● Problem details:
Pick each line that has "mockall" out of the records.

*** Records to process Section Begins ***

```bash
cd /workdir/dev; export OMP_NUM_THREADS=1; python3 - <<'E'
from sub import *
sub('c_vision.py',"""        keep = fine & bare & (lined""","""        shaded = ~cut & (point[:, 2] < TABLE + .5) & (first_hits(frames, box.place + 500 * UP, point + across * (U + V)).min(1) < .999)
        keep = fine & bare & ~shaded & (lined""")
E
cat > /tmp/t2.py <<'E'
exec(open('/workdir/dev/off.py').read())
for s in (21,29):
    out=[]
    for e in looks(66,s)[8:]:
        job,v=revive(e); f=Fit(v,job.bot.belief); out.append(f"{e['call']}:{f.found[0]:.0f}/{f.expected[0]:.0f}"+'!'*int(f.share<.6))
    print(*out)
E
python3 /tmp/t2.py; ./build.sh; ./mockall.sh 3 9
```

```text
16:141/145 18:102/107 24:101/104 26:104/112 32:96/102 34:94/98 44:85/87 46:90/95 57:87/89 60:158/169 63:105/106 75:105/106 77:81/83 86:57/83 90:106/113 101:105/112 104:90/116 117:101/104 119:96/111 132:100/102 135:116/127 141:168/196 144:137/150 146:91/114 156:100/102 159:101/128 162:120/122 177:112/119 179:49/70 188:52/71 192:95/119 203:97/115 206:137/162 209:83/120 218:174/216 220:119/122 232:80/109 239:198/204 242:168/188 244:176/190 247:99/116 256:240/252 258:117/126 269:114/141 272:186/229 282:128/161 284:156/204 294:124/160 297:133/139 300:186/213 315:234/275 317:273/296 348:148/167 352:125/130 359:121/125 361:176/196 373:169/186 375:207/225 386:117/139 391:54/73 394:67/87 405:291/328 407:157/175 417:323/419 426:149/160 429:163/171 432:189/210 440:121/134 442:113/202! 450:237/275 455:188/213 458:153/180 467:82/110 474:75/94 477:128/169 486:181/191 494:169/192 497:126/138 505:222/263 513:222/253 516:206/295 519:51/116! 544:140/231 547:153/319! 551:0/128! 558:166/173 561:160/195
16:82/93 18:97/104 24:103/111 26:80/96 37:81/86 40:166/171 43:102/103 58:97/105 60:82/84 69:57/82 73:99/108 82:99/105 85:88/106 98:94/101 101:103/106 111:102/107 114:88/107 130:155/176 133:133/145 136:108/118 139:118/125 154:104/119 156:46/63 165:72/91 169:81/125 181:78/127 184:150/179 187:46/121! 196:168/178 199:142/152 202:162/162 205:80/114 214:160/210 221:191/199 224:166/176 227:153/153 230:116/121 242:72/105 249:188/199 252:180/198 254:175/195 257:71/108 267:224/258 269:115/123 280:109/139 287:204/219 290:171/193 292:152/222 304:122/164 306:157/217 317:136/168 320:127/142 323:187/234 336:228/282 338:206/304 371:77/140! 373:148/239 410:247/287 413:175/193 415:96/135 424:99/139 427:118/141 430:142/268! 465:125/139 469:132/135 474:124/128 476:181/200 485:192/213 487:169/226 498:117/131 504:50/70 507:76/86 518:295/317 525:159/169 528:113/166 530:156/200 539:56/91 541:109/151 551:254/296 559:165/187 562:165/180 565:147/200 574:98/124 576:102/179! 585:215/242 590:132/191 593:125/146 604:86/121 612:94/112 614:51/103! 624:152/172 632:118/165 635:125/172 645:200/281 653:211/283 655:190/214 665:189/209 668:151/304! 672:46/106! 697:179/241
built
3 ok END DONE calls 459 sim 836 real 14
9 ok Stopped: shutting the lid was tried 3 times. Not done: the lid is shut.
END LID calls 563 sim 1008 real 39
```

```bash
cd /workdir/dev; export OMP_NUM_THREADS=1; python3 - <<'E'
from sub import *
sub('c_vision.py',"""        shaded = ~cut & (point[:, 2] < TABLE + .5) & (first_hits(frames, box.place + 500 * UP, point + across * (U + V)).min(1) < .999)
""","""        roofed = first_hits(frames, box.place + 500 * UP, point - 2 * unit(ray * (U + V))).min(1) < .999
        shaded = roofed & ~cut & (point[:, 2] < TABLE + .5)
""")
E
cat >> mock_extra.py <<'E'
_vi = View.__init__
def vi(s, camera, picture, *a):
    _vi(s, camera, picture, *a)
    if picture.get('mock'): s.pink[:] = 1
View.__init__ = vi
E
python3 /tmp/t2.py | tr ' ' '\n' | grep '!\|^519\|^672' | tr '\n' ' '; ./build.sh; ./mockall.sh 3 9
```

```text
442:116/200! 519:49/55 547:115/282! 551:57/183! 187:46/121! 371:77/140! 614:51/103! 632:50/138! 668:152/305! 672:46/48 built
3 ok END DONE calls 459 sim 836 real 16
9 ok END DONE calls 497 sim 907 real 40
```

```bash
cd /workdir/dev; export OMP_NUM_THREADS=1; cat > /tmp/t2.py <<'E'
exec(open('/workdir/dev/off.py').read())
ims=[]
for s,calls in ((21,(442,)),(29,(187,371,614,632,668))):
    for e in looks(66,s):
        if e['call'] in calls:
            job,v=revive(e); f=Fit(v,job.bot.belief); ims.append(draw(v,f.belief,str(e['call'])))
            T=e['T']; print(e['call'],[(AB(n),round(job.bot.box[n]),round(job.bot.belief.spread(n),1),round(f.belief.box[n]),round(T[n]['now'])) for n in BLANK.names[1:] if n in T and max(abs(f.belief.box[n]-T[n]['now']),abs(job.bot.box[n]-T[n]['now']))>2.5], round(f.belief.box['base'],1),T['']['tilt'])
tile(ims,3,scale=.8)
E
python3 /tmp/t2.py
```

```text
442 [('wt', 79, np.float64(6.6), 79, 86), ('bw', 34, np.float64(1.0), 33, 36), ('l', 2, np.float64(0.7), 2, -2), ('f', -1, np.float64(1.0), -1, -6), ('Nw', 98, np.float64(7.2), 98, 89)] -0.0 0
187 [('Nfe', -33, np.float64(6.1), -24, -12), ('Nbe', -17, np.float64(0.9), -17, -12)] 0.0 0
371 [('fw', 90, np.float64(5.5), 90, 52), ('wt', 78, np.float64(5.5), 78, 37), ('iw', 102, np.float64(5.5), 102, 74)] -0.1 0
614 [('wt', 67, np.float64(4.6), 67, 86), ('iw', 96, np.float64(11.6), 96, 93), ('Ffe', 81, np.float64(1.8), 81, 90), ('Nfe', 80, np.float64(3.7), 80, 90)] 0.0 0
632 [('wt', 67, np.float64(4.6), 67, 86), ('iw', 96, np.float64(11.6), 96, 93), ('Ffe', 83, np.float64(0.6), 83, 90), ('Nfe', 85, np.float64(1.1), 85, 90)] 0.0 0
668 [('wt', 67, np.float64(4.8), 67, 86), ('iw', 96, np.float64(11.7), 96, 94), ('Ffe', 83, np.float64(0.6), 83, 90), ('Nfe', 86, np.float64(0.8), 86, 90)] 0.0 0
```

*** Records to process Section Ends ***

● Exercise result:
python3 /tmp/t2.py; ./build.sh; ./mockall.sh 3 9
python3 /tmp/t2.py | tr ' ' '\n' | grep '!\|^519\|^672' | tr '\n' ' '; ./build.sh; ./mockall.sh 3 9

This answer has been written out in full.